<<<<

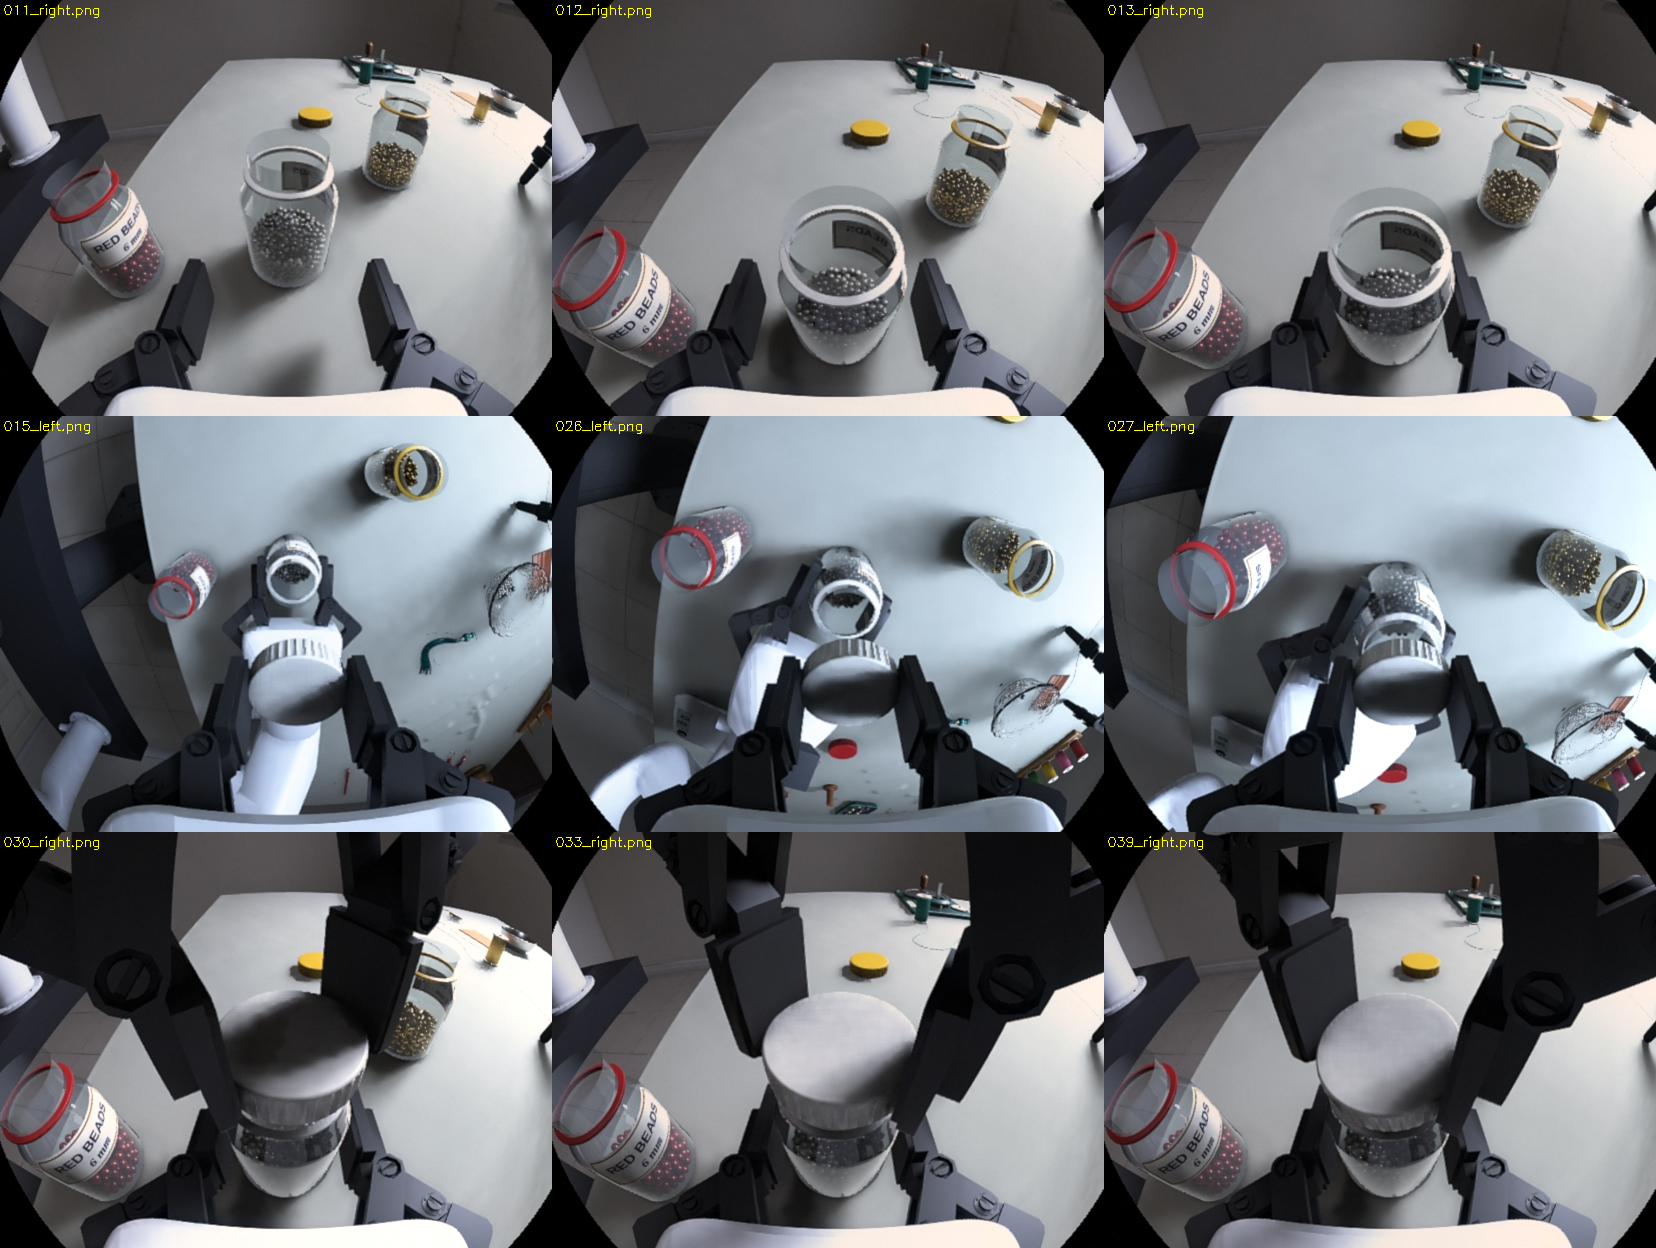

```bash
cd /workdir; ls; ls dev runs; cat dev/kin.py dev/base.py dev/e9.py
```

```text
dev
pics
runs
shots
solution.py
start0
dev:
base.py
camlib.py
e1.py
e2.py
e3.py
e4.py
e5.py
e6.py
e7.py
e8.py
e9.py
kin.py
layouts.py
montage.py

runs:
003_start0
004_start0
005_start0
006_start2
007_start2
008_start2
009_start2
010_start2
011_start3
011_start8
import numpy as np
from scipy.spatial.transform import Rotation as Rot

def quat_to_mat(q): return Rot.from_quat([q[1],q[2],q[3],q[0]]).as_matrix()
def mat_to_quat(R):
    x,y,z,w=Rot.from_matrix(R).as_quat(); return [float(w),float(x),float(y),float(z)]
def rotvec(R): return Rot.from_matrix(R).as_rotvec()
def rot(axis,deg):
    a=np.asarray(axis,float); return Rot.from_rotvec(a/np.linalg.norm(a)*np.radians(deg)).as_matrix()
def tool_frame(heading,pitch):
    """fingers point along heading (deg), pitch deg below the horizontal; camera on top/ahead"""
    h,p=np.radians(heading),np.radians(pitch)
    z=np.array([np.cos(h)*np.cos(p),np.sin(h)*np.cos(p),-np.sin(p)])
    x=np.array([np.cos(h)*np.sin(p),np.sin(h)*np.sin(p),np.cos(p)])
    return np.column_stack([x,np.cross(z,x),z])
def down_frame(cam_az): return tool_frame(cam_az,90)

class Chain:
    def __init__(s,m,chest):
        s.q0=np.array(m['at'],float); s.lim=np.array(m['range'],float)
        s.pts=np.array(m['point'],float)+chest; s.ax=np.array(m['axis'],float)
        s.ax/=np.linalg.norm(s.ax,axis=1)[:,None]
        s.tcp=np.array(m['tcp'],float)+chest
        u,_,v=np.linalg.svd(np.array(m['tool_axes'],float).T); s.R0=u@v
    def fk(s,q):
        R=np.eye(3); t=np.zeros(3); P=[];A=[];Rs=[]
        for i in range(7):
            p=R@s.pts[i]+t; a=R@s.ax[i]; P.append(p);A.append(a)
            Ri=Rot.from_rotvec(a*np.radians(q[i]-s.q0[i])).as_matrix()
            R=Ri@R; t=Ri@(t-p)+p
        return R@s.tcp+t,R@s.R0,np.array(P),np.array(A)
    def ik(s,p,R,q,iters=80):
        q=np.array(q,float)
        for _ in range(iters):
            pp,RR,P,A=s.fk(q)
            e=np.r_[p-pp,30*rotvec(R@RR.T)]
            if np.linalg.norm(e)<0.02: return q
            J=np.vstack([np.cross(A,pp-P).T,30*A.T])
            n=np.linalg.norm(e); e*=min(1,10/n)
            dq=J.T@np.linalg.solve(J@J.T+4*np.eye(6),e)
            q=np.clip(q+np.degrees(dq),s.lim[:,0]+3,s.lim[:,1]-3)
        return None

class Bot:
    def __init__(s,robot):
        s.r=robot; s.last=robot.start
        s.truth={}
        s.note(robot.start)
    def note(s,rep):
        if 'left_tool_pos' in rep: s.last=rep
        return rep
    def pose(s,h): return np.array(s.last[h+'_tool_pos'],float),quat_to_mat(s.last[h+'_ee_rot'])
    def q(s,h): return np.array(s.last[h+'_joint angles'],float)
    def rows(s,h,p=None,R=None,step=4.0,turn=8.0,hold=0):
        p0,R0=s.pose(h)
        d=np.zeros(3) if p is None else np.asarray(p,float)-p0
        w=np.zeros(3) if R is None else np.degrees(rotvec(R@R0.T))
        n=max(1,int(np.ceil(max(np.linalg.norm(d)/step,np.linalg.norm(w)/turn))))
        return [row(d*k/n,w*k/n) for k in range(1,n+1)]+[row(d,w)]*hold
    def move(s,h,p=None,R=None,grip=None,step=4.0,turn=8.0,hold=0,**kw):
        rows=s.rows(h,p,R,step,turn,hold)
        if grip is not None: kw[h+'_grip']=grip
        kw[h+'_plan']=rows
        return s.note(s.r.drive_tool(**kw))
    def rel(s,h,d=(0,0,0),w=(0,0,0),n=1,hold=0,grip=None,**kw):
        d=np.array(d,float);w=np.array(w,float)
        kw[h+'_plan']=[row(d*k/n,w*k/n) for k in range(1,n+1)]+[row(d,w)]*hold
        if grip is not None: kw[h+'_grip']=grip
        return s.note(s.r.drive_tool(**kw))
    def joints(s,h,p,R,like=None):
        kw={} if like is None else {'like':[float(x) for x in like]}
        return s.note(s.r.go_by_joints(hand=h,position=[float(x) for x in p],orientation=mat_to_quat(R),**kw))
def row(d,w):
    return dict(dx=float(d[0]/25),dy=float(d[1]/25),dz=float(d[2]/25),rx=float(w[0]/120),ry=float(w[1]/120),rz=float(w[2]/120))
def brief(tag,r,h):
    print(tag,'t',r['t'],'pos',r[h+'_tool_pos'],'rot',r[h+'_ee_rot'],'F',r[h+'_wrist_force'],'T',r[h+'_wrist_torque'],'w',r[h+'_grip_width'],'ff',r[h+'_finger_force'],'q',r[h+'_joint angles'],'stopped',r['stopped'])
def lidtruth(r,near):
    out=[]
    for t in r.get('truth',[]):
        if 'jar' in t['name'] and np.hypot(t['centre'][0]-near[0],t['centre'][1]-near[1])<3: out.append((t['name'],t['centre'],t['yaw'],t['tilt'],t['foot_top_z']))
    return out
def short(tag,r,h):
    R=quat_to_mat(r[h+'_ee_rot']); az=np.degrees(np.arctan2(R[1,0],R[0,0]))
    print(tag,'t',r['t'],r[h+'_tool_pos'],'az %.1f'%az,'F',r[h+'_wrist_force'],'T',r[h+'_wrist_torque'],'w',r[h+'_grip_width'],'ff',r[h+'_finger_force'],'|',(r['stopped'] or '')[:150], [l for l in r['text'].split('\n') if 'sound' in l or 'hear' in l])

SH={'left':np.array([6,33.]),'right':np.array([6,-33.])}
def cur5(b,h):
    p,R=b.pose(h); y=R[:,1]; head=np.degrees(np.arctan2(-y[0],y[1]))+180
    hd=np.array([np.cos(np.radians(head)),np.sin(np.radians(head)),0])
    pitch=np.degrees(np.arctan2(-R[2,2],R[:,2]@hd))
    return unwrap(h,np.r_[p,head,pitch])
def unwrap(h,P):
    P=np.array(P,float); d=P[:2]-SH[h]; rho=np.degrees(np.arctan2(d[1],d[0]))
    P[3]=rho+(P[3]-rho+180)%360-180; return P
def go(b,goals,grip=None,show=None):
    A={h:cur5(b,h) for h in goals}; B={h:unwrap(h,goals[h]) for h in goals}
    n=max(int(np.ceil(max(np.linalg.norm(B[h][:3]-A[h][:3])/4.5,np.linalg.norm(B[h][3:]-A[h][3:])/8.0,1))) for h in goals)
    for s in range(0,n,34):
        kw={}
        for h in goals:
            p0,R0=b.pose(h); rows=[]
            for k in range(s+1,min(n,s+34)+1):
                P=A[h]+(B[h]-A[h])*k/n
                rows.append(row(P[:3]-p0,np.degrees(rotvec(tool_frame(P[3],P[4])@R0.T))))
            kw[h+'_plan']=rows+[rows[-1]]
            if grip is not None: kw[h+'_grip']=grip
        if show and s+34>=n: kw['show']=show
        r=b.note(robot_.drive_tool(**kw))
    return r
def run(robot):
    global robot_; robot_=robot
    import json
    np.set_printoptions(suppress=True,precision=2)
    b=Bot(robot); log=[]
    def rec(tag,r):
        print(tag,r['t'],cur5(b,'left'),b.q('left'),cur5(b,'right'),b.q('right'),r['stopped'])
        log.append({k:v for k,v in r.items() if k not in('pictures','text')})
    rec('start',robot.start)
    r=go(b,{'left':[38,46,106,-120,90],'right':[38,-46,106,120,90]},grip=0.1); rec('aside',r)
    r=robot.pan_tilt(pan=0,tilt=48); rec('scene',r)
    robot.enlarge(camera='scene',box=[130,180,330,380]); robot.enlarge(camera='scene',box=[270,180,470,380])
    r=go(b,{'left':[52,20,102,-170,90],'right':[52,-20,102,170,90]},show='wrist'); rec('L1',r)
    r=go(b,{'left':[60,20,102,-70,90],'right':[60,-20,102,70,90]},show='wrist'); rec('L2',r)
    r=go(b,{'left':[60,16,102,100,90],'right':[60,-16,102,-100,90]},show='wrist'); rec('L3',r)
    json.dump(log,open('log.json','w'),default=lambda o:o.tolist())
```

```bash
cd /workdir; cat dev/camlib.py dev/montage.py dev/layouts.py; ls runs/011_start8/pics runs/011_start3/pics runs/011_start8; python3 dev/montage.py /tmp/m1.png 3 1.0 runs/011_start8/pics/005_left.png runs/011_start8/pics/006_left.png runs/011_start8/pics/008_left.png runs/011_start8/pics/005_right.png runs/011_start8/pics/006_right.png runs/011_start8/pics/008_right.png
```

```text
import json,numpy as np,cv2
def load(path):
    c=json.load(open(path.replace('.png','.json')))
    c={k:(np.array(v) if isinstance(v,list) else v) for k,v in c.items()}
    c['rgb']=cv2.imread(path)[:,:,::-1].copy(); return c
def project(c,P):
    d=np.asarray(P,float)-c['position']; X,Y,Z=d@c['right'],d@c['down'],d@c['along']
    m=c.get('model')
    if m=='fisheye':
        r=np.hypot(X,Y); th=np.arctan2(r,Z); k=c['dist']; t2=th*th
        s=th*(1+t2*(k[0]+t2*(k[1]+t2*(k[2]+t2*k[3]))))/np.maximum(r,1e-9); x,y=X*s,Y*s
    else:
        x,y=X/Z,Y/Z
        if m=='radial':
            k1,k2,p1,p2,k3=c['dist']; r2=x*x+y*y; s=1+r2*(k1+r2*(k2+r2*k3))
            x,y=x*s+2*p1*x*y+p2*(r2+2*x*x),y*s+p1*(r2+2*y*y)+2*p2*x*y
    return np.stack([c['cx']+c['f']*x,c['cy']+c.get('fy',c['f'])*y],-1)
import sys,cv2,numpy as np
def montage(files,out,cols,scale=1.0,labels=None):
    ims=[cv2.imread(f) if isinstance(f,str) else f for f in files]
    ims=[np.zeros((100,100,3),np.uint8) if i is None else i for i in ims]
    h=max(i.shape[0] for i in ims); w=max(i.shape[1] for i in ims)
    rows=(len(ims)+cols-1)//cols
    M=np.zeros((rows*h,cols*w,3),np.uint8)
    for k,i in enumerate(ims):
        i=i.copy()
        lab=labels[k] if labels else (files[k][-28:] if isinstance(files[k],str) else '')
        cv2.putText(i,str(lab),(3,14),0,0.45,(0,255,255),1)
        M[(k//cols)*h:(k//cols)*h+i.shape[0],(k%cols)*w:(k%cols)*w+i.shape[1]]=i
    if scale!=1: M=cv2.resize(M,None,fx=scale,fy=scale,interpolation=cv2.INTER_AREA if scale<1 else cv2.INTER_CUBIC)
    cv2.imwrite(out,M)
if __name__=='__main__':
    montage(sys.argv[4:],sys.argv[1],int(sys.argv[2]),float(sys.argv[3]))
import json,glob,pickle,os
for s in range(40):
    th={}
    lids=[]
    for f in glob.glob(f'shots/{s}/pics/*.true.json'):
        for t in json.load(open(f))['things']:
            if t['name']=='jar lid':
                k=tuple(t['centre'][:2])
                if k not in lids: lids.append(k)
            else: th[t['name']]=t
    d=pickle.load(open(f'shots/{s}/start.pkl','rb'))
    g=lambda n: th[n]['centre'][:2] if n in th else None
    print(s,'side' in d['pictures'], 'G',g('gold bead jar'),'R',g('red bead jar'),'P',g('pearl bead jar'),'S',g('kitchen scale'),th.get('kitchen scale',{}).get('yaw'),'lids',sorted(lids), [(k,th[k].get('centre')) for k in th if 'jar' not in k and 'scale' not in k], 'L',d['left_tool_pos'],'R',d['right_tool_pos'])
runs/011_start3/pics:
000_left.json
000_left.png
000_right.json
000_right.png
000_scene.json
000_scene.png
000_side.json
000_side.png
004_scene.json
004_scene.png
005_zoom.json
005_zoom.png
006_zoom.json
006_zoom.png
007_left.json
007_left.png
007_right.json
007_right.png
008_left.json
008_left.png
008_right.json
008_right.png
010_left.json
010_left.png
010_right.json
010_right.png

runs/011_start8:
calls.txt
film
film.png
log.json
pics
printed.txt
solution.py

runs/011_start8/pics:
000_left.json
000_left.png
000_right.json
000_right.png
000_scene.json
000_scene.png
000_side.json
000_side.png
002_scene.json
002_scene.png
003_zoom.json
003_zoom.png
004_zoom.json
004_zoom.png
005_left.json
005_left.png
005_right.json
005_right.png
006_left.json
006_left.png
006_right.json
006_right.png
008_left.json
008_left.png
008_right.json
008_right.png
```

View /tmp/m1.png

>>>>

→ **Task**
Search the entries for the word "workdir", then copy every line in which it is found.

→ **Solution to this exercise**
cd /workdir; ls; ls dev runs; cat dev/kin.py dev/base.py dev/e9.py
cd /workdir; cat dev/camlib.py dev/montage.py dev/layouts.py; ls runs/011_start8/pics runs/011_start3/pics runs/011_start8; python3 dev/montage.py /tmp/m1.png 3 1.0 runs/011_start8/pics/005_left.png runs/011_start8/pics/006_left.png runs/011_start8/pics/008_left.png runs/011_start8/pics/005_right.png runs/011_start8/pics/006_right.png runs/011_start8/pics/008_right.png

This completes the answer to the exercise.